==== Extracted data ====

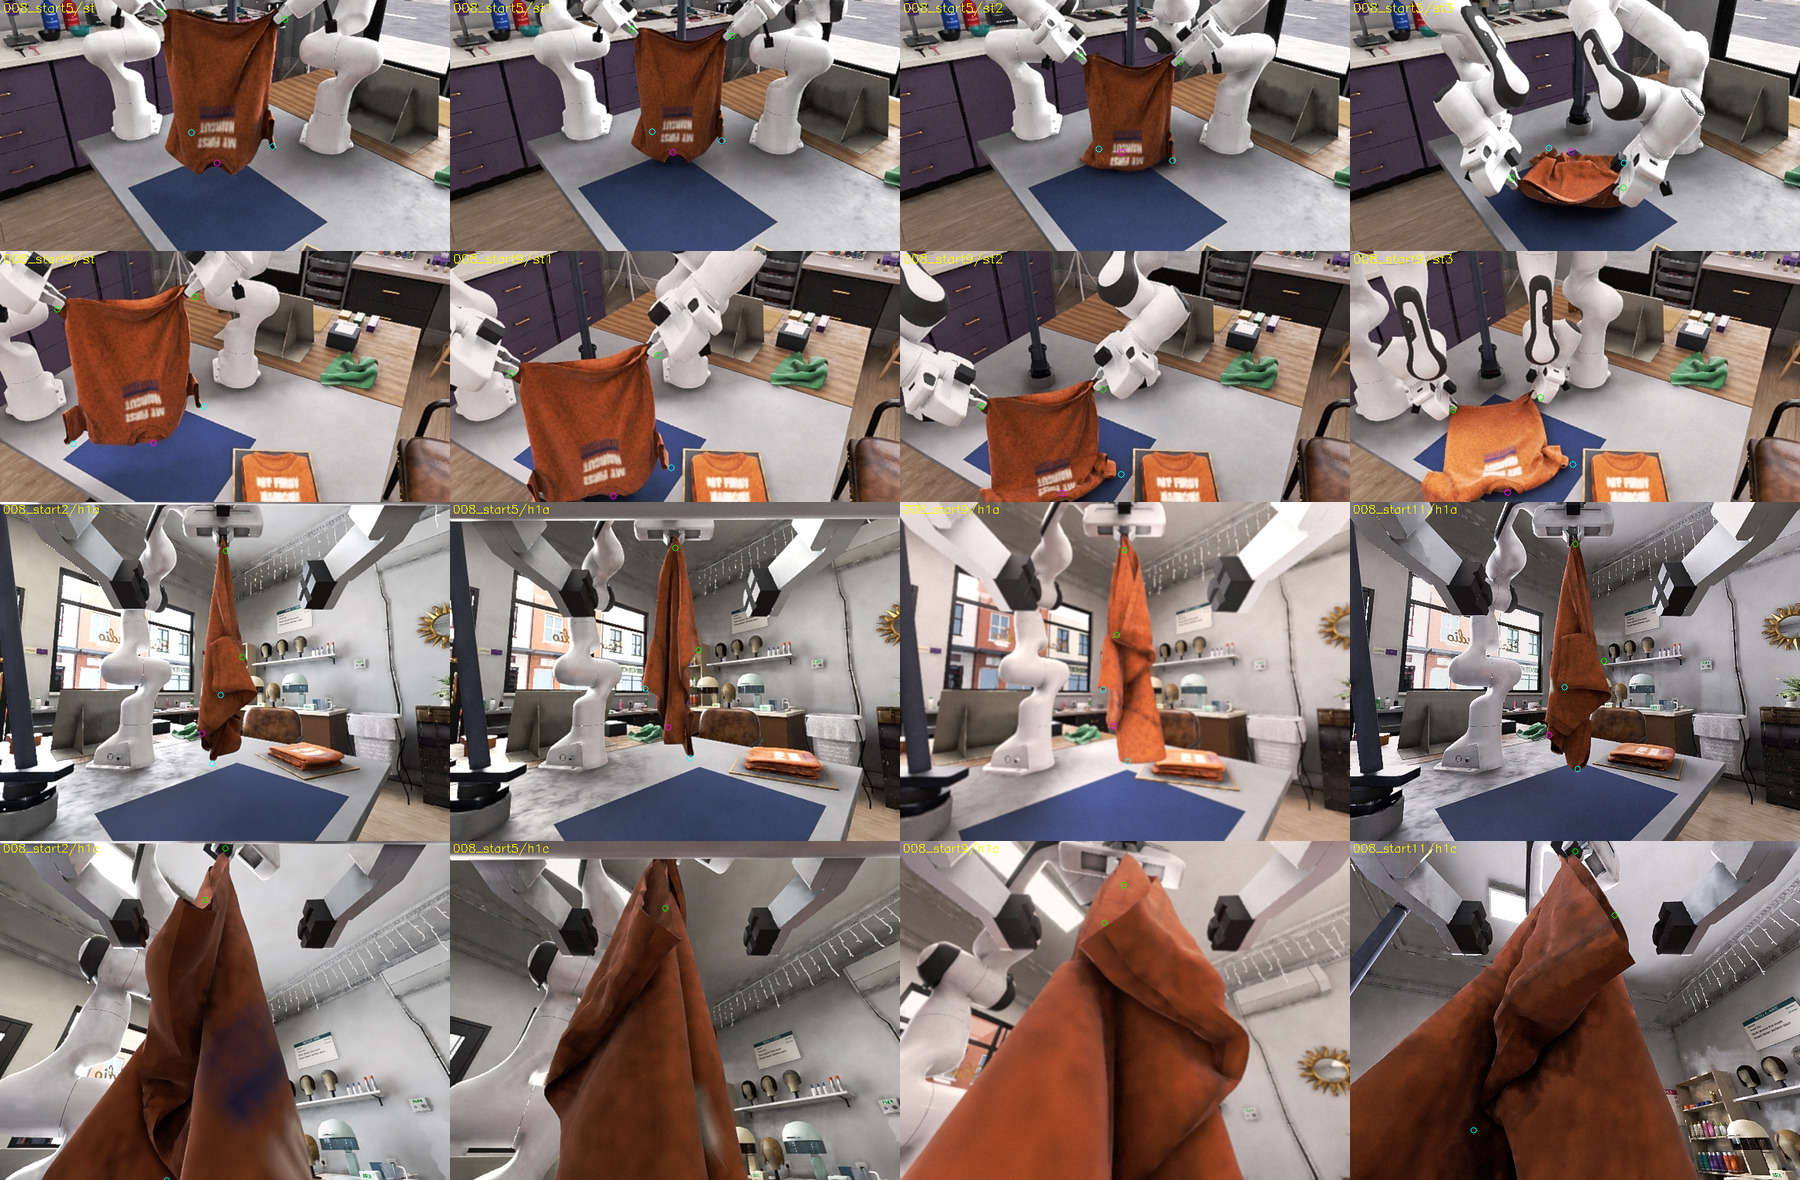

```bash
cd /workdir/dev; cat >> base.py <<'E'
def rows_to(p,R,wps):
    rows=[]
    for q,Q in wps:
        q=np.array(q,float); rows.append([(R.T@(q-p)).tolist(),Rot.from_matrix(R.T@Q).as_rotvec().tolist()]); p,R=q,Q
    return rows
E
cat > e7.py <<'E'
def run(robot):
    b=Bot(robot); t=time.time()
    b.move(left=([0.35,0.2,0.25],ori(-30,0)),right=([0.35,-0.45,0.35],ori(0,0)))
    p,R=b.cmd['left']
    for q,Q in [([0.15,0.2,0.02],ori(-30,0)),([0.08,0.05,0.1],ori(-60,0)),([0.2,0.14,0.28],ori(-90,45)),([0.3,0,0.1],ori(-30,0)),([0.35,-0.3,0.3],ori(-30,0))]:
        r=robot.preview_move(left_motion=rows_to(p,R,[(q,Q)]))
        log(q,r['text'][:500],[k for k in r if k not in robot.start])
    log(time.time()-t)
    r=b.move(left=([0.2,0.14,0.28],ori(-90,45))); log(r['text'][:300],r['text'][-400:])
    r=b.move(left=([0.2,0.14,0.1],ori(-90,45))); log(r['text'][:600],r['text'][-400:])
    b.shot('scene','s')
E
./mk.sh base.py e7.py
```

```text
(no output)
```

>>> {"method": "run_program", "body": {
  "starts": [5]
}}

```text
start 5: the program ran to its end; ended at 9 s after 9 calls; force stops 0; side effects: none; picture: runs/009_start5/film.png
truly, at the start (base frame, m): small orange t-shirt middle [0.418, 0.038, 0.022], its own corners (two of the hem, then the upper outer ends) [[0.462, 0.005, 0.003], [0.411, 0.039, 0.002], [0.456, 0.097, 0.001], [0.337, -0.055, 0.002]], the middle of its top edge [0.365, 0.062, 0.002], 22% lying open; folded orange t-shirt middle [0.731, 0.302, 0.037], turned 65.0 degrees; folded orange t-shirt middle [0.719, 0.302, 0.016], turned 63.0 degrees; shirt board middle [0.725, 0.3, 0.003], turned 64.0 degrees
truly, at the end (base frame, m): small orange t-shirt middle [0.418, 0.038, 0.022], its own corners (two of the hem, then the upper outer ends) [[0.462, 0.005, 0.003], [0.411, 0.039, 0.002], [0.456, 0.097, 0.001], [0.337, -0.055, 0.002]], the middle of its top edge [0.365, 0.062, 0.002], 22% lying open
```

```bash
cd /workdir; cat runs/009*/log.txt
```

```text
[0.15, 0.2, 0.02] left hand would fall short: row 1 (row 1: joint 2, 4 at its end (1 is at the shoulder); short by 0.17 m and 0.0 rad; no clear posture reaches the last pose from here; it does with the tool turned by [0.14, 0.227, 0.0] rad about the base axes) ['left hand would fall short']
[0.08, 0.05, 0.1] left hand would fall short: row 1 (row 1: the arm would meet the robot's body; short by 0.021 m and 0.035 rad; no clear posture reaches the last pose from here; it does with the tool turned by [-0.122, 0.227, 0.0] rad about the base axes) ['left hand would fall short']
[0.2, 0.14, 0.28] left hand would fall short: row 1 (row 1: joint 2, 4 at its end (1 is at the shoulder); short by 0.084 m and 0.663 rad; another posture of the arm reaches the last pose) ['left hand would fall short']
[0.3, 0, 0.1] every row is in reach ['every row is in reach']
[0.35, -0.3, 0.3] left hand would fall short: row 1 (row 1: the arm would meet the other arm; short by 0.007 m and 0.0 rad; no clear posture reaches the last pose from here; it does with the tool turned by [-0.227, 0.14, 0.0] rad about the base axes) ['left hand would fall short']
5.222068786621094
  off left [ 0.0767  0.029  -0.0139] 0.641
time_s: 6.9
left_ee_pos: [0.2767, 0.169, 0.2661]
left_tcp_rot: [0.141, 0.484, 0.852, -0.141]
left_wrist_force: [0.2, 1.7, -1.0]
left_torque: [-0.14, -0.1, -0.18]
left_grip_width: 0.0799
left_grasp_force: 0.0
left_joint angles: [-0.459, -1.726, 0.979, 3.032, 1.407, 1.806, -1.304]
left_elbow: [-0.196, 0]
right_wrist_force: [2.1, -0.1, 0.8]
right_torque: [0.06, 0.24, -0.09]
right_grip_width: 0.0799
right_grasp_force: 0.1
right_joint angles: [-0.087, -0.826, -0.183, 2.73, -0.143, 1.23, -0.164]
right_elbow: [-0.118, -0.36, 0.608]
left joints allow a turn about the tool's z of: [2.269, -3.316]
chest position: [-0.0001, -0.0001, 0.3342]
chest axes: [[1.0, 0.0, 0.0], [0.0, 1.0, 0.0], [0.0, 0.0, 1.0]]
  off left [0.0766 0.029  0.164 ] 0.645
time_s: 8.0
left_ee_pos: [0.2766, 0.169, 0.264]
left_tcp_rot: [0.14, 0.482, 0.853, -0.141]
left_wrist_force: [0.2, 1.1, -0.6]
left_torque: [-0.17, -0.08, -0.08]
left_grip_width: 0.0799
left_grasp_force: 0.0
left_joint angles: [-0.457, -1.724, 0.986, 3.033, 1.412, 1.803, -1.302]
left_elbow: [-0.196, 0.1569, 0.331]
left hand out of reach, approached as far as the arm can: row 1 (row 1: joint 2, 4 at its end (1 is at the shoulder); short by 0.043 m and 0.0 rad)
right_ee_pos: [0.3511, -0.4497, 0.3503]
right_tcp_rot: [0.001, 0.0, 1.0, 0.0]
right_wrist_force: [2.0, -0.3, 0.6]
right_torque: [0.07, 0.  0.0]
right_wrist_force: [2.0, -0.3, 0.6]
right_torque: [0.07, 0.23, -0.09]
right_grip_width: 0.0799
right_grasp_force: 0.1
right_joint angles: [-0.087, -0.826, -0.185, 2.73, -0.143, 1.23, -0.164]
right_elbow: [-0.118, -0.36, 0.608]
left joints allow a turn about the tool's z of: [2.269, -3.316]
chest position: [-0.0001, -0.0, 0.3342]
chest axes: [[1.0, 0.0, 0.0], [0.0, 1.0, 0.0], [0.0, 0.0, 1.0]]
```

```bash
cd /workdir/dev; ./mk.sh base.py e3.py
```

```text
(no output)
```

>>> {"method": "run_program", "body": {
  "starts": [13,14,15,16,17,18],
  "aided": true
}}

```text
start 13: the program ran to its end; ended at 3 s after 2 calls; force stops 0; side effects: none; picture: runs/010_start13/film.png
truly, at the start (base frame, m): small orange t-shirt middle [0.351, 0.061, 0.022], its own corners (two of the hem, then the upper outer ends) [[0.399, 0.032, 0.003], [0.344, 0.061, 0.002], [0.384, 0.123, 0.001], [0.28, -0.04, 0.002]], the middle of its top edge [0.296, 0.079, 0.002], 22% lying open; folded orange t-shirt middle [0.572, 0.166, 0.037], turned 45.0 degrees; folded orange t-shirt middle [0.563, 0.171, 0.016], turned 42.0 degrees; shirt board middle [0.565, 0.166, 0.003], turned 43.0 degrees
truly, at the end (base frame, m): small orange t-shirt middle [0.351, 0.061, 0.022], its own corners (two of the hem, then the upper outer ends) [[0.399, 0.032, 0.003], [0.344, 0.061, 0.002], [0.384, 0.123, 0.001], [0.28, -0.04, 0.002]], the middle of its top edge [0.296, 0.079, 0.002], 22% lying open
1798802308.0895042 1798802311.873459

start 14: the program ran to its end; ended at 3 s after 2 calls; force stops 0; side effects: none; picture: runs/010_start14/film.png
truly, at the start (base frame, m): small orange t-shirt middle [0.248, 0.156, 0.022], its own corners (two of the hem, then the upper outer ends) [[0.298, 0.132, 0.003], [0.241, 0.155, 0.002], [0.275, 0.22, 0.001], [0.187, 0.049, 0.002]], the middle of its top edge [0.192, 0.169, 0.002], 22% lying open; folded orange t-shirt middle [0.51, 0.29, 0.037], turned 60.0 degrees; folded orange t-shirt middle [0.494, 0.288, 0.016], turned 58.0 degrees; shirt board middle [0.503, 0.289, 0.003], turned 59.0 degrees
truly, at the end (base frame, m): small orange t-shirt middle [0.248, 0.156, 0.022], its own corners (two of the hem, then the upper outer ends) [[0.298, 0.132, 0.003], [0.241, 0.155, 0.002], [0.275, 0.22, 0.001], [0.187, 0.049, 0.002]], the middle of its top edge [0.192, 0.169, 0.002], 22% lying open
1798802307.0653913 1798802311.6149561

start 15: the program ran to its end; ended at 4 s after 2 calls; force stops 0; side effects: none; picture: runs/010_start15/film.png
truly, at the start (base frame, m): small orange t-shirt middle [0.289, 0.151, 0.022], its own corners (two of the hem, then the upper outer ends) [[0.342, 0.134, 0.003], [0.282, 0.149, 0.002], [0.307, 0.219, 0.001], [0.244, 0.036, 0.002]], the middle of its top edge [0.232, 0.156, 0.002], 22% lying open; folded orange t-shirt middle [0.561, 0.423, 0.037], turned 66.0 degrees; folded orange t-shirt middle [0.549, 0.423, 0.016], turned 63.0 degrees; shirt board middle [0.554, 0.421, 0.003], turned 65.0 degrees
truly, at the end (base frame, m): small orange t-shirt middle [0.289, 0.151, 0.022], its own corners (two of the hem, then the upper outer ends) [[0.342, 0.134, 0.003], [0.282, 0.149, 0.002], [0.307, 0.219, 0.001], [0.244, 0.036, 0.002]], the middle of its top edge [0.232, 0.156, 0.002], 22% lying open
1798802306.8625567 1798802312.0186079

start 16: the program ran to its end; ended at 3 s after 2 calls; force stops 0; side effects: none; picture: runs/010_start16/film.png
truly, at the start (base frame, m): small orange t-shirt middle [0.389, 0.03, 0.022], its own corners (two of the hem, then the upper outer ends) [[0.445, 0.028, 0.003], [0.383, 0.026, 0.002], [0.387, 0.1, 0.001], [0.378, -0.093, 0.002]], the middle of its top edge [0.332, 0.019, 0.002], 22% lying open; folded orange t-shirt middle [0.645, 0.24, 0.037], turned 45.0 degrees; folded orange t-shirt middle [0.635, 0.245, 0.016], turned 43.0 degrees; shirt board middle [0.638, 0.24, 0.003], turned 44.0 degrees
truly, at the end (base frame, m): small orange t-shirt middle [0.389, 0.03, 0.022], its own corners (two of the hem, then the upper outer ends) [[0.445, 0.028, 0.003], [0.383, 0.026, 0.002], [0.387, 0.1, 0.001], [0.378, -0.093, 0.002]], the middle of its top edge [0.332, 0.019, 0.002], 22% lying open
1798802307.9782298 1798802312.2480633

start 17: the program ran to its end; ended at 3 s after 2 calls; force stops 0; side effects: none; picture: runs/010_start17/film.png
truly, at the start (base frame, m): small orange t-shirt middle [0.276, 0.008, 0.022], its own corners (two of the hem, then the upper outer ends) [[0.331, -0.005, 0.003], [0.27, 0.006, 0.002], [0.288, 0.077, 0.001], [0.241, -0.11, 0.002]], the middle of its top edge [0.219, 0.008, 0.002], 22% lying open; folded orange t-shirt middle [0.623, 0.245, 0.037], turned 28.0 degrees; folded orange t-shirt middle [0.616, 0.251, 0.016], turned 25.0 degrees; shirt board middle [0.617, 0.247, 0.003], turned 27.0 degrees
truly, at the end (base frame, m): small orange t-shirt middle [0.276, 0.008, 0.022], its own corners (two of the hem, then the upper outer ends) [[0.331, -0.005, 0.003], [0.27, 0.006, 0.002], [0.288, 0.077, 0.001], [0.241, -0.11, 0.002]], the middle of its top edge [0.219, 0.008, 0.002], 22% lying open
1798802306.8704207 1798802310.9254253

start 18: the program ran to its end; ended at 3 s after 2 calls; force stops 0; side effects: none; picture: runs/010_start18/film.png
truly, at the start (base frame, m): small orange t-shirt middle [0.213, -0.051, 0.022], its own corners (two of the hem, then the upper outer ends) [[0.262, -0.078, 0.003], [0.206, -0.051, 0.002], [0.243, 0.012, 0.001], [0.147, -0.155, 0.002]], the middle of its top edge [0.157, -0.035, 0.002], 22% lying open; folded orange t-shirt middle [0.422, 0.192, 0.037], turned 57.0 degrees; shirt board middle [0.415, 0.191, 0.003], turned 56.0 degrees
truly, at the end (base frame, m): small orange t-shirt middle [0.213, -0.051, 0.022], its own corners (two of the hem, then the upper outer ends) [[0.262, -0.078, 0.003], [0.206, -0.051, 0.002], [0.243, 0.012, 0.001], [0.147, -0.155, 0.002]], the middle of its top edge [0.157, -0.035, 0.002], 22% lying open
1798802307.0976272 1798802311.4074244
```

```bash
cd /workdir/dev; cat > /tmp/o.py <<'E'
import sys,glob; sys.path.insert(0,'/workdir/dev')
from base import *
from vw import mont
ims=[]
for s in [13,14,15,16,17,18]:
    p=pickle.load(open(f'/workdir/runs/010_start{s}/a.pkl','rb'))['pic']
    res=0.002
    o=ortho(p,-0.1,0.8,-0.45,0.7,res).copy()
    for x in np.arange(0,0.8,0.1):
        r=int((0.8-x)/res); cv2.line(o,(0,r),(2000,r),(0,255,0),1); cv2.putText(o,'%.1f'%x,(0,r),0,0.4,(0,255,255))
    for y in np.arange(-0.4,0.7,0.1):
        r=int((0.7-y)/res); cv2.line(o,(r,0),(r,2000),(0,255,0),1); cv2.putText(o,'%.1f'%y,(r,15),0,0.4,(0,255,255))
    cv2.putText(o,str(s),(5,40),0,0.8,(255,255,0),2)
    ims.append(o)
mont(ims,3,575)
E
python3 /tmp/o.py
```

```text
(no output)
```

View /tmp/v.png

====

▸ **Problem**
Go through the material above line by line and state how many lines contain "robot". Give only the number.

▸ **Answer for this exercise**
5